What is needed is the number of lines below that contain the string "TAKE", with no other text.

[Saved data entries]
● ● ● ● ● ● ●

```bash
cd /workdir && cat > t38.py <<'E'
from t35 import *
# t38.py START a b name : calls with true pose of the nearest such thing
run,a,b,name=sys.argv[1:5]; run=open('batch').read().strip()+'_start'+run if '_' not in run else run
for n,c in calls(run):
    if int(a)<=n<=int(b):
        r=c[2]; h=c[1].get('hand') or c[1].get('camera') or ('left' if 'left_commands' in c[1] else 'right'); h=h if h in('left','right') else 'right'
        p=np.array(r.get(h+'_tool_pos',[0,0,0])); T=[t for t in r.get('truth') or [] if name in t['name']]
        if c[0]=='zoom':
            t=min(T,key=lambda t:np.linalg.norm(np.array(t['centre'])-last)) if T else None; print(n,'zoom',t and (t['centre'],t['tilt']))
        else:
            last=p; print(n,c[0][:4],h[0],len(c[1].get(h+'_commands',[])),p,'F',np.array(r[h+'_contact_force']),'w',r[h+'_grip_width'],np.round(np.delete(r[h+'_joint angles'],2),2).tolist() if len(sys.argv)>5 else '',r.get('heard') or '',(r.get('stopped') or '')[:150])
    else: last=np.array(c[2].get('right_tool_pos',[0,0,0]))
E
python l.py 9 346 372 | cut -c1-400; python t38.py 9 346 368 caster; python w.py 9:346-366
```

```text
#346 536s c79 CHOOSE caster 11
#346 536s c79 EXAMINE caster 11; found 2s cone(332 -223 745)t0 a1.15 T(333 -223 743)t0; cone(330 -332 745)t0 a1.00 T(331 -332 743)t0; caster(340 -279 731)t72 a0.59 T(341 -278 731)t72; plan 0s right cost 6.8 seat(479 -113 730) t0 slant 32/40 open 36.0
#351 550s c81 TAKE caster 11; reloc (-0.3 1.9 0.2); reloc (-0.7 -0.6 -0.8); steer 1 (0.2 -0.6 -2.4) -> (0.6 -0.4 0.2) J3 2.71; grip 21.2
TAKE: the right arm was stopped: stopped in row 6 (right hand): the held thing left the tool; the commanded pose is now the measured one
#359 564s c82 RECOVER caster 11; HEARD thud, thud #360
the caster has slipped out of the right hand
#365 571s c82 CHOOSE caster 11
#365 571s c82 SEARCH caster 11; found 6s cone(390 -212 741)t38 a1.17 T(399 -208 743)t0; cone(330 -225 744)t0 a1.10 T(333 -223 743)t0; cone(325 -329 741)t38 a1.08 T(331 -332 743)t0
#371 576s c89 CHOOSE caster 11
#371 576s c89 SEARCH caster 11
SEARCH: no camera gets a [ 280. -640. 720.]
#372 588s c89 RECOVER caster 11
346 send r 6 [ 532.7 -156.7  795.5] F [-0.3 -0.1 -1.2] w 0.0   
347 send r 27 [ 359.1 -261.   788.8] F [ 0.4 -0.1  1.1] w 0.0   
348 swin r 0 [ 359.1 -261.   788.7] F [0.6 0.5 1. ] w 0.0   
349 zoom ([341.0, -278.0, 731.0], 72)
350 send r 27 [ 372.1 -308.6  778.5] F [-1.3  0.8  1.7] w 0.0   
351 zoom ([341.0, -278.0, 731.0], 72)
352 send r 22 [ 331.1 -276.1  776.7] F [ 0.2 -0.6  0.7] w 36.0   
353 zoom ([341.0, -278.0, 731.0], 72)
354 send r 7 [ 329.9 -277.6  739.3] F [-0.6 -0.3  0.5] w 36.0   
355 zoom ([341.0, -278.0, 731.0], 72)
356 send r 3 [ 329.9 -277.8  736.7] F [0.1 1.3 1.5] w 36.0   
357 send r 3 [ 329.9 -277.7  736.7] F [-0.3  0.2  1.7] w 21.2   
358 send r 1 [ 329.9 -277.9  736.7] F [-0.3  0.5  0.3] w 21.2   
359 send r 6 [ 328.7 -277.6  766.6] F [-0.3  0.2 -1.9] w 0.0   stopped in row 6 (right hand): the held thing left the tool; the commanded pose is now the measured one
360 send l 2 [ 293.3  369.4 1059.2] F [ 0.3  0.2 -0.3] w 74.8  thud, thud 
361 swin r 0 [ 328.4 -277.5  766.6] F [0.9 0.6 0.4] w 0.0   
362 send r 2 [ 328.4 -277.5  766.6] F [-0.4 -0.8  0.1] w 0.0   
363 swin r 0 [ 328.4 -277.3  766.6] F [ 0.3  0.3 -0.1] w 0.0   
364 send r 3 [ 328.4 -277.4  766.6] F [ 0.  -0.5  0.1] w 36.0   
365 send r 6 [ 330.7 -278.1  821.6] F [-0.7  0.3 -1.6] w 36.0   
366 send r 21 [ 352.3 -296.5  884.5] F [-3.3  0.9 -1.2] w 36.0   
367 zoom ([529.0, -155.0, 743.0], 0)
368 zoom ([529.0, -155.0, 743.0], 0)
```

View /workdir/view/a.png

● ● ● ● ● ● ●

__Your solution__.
2